12.9.06

El pez grande y el pez chico

Juanito tenía seis años y un pelo crespo y rebelde que se hacía difícil peinar. Los mechones rubios se desperezaban desde la coronilla, mientras su madre intentaba ponerle el uniforme, para su primer día de vuelta al colegio, tras las vacaciones.

Había tenido a su hijo con mucho trabajo, después de numerosos tratamientos de fertilidad junto a su marido. Y por fin, con 37 años consiguió dar a luz a esa criatura tan esperada, amada, deseada... Ahora tenía 43 y cada vez menos energía para correr detrás de esa pesadilla revoltosa que era el rey de la casa.

Ni fuerzas para castigarle cuando se portaba mal, ni voluntad para ponerle límites. Su hijo era más que su vida, su sol. Y no hacía más que repetírselo, mientras le ofrecía golosinas con la sola intención de ver de nuevo su sonrisa llenar de luz la habitación. No había nada que Juanito hiciera mal, y si lo había, se olvidaba pronto.

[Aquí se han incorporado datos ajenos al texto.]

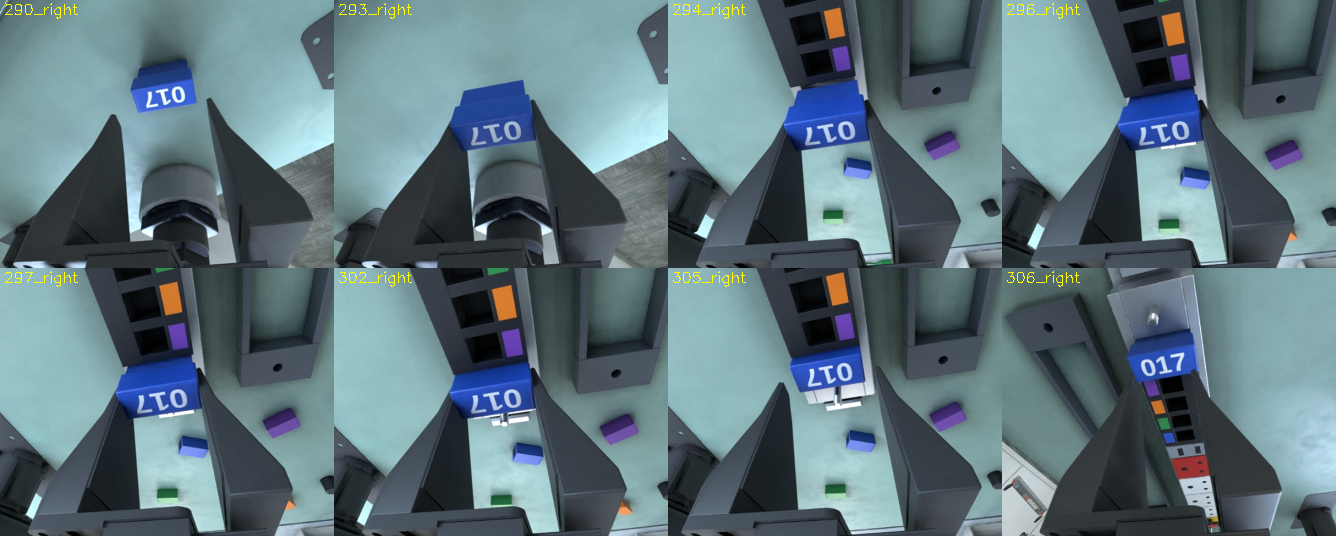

Así que aquel primer día de colegio estaba siendo duro. No había nervios, ni emoción en la cara de su hijo. Sólo un llanto intermitente y reivindicativo, que su madre fingía no escuchar. Contra su voluntad, lo dejó a cargo de la maestra y se fue lentamente, tras miles de abrazos desconsolados, lanzándole besos tras el cristal de la puerta, tal como había leído que debía hacerse en los libros de psicología infantil que acumulaba en su estantería.

Los primeros días entre los niños fueron más de juegos y risas, que de cuadernos y libros. Y sin embargo, el insatisfecho Juanito no cambiaba su expresión enfurruñaba. Apenas hablaba con nadie. Los ojos vacíos nunca se posaron en los lápices de colores de su mesa, ni en los dibujos que adornaban las paredes, ni siquiera, en los pájaros que volaban tras los cristales. Respondía a la maestra con un mutismo insolente. A veces, en contrapartida, le gritaba y volvía a lloriquear.

Juanito, en definitiva, echaba de menos los mimos de su madre.

Así que decidió tomarse la revancha. Pataleaba. Tiraba de las coletas a sus compañeras. A la maestra le lanzaba los libros. Pellizcaba a las niñas y pegaba patadas a los niños. Desobedecía cualquier orden. Si le pedían que hablara, callaba. Si tenía que callar, los gritos se oían desde el pasillo. Pronto empezaron el puñetazo y el cabezazo contra la pared; las marcas de tijera en las mesas y los garabatos en libros ajenos.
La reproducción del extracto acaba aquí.